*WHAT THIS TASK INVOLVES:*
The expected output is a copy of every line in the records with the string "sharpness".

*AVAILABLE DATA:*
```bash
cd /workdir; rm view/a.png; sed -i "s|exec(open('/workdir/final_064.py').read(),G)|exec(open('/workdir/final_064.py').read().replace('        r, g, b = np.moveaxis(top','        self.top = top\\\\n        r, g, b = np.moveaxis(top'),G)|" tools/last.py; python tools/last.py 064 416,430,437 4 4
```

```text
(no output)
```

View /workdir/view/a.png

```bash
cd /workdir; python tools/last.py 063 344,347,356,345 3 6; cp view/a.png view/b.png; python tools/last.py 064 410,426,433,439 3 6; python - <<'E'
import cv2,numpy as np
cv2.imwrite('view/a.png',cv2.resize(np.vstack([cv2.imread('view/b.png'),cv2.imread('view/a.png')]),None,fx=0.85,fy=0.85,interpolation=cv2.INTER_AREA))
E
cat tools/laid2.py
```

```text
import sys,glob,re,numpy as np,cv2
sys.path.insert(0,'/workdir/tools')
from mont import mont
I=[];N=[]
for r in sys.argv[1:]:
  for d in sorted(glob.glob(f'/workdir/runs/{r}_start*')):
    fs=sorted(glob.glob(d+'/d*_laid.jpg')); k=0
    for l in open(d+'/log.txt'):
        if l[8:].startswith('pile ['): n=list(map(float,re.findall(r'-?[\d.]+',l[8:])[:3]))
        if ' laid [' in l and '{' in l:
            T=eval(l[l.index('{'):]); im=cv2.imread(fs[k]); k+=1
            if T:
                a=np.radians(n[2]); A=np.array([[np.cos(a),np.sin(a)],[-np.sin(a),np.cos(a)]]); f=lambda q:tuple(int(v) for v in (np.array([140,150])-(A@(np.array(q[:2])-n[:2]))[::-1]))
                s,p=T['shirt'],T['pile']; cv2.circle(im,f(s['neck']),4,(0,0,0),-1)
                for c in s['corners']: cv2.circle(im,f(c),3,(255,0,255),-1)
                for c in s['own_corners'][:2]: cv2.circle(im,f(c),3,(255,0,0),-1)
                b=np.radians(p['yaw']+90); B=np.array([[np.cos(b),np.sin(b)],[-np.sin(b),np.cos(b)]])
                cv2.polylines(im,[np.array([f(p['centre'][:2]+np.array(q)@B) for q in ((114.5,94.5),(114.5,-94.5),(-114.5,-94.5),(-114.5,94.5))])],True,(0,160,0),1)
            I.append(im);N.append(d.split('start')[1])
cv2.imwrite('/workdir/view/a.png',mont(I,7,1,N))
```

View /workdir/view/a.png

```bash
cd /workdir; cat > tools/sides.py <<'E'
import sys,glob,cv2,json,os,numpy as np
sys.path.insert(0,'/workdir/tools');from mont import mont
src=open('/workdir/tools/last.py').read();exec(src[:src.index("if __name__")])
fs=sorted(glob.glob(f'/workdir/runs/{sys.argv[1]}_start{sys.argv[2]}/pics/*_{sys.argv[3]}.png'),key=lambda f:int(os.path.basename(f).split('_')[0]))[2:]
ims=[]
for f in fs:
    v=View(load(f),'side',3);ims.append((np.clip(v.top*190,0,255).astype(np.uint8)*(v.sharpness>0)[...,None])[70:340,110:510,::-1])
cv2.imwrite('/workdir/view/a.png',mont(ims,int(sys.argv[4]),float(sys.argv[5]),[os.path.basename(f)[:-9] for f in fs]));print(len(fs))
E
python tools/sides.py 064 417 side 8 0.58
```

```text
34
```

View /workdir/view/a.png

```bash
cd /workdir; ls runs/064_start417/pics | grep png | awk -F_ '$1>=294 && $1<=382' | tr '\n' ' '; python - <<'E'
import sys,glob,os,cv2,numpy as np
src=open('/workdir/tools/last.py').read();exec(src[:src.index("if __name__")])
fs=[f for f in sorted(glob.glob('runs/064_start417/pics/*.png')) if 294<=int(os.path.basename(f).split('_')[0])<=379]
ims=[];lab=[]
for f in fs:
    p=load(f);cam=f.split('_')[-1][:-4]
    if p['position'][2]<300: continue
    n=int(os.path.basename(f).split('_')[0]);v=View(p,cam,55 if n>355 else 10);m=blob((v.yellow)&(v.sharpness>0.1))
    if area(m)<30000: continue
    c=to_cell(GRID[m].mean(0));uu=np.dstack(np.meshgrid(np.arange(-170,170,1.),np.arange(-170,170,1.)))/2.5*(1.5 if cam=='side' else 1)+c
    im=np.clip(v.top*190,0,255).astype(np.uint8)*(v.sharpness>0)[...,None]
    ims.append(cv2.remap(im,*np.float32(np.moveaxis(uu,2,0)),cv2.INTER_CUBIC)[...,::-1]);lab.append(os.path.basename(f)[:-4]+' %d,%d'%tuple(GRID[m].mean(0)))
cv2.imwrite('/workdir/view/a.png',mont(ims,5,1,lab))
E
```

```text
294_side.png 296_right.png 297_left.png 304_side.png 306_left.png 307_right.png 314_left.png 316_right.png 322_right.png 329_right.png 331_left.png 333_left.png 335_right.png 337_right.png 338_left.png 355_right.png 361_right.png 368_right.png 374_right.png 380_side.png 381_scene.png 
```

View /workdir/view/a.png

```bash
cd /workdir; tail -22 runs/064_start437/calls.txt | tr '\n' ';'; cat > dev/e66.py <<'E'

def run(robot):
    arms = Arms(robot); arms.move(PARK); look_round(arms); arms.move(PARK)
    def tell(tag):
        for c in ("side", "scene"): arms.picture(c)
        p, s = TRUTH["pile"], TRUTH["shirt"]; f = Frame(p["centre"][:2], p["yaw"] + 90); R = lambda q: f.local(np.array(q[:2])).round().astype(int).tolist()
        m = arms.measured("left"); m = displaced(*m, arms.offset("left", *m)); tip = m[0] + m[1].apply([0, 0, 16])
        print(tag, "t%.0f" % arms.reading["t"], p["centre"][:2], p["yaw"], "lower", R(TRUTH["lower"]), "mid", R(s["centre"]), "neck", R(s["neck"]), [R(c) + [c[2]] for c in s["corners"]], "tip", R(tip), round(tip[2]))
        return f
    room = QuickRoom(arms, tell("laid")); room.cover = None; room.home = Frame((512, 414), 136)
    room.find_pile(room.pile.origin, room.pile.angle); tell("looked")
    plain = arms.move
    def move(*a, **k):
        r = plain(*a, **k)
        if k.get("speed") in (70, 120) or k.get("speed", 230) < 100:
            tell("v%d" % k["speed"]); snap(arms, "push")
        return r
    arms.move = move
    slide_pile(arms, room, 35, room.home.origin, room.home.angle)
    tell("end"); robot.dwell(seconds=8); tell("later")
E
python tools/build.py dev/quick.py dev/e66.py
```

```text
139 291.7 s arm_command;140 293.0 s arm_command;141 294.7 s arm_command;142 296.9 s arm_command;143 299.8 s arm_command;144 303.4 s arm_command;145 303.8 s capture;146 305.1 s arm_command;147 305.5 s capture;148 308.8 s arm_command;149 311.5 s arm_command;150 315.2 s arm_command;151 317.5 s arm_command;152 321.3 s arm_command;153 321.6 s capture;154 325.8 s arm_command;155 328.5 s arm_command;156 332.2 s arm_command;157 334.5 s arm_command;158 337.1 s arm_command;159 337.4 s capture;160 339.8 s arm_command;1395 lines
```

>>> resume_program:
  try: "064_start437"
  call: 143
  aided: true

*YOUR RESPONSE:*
    v=View(load(f),'side',3);ims.append((np.clip(v.top*190,0,255).astype(np.uint8)*(v.sharpness>0)[...,None])[70:340,110:510,::-1])
    n=int(os.path.basename(f).split('_')[0]);v=View(p,cam,55 if n>355 else 10);m=blob((v.yellow)&(v.sharpness>0.1))
    im=np.clip(v.top*190,0,255).astype(np.uint8)*(v.sharpness>0)[...,None]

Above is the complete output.